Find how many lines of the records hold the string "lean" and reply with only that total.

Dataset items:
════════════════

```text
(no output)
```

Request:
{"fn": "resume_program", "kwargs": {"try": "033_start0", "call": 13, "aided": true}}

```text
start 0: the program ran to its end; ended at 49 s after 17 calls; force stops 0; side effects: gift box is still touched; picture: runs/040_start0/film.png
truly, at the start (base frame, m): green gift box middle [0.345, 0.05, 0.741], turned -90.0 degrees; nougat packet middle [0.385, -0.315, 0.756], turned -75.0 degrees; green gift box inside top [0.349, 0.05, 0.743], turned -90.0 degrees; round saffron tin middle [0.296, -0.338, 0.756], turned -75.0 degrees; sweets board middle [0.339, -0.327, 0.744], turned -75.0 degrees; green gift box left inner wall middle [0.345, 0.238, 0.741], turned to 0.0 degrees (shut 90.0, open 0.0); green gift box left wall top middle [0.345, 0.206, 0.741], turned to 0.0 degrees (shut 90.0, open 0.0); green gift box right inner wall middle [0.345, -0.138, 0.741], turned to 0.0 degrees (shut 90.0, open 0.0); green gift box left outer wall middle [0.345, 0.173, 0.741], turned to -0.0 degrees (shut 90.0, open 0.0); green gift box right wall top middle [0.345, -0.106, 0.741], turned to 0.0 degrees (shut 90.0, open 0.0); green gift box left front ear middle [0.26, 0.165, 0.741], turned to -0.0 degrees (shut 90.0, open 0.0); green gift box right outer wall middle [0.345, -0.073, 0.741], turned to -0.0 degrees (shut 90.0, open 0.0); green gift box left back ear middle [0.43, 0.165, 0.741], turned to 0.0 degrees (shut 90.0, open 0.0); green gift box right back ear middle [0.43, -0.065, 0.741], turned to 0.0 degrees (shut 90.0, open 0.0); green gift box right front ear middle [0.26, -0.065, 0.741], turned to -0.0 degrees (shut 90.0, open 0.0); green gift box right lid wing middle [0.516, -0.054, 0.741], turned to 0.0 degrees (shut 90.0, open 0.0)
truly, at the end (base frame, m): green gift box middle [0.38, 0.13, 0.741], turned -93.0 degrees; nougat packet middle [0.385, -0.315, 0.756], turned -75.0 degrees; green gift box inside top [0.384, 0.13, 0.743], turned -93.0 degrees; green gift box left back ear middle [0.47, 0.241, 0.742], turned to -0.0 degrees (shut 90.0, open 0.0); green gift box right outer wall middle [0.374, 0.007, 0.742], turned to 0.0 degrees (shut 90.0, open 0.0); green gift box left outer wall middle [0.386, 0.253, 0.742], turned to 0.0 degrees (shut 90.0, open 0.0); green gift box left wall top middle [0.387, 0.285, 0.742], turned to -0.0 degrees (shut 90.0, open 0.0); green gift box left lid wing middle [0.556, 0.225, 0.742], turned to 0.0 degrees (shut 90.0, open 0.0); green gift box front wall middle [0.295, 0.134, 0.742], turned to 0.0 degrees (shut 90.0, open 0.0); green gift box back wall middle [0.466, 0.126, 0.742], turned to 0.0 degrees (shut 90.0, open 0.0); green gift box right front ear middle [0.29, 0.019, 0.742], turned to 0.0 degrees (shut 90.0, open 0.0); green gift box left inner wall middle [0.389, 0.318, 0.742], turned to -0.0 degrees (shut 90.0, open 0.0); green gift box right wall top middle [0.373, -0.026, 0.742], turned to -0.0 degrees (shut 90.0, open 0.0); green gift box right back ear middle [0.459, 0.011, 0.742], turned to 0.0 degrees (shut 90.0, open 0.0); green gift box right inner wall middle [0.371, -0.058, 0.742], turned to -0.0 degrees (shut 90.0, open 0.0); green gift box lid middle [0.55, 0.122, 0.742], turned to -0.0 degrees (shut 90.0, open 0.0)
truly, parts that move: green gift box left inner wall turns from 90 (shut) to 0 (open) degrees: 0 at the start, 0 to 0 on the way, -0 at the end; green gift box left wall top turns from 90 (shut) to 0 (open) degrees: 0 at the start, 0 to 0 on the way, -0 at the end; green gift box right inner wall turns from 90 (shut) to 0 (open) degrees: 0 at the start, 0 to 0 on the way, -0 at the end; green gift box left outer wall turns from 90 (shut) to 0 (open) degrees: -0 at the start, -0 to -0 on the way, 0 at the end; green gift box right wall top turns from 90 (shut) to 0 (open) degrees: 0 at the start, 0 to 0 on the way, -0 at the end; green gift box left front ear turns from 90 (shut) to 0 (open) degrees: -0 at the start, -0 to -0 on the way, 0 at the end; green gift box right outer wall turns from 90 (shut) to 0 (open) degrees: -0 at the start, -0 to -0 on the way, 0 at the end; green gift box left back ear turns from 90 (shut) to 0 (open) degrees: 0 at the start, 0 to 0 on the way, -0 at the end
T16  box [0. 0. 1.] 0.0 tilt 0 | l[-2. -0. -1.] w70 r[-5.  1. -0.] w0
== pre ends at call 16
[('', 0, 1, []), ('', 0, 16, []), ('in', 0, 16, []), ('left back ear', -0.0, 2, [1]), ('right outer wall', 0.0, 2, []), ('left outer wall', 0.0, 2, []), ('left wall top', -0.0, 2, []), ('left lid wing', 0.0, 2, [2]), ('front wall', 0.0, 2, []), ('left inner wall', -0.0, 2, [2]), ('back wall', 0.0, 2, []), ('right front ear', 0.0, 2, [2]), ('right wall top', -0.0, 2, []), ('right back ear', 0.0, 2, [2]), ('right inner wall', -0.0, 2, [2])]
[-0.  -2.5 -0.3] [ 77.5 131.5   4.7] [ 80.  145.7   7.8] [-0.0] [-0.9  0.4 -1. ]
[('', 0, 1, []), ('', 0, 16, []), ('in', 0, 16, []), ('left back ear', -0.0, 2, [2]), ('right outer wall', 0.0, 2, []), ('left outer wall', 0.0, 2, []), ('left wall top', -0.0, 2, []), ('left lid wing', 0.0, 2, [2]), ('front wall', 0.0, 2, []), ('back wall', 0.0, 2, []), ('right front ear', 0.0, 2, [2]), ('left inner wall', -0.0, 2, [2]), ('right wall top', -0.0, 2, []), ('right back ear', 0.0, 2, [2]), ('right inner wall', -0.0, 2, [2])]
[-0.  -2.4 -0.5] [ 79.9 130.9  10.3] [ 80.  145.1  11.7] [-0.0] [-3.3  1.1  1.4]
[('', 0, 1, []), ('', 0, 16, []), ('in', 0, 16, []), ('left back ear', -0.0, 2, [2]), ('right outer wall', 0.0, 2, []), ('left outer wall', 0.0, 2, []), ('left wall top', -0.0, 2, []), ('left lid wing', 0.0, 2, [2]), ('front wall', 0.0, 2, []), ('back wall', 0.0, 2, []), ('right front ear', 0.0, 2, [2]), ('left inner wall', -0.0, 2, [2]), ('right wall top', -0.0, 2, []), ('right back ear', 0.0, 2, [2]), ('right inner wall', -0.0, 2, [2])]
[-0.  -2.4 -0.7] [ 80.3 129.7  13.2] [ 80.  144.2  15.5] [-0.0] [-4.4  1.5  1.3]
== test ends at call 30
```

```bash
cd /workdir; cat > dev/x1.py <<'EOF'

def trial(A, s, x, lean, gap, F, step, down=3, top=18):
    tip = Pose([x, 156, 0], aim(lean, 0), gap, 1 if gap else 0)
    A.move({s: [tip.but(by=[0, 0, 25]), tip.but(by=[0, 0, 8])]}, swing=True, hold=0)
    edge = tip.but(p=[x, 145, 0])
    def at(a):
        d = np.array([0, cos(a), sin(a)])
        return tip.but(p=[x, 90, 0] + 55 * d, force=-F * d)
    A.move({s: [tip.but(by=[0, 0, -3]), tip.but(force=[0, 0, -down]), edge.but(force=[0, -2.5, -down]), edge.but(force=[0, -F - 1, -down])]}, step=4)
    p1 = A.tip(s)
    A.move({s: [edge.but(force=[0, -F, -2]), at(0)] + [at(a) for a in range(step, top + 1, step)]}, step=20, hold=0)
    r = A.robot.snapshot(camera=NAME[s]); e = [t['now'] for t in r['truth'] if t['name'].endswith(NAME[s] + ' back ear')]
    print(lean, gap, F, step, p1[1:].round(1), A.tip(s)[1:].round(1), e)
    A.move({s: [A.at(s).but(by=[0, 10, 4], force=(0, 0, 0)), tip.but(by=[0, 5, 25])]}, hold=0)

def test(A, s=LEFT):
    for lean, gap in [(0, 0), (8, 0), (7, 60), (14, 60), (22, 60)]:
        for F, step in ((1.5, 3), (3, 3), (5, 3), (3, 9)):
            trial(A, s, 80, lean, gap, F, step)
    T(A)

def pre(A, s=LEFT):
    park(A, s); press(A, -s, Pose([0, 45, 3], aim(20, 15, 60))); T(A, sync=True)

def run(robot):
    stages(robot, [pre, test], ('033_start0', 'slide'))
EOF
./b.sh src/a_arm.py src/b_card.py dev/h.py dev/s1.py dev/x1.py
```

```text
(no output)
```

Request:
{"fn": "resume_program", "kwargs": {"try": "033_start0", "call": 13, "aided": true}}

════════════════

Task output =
5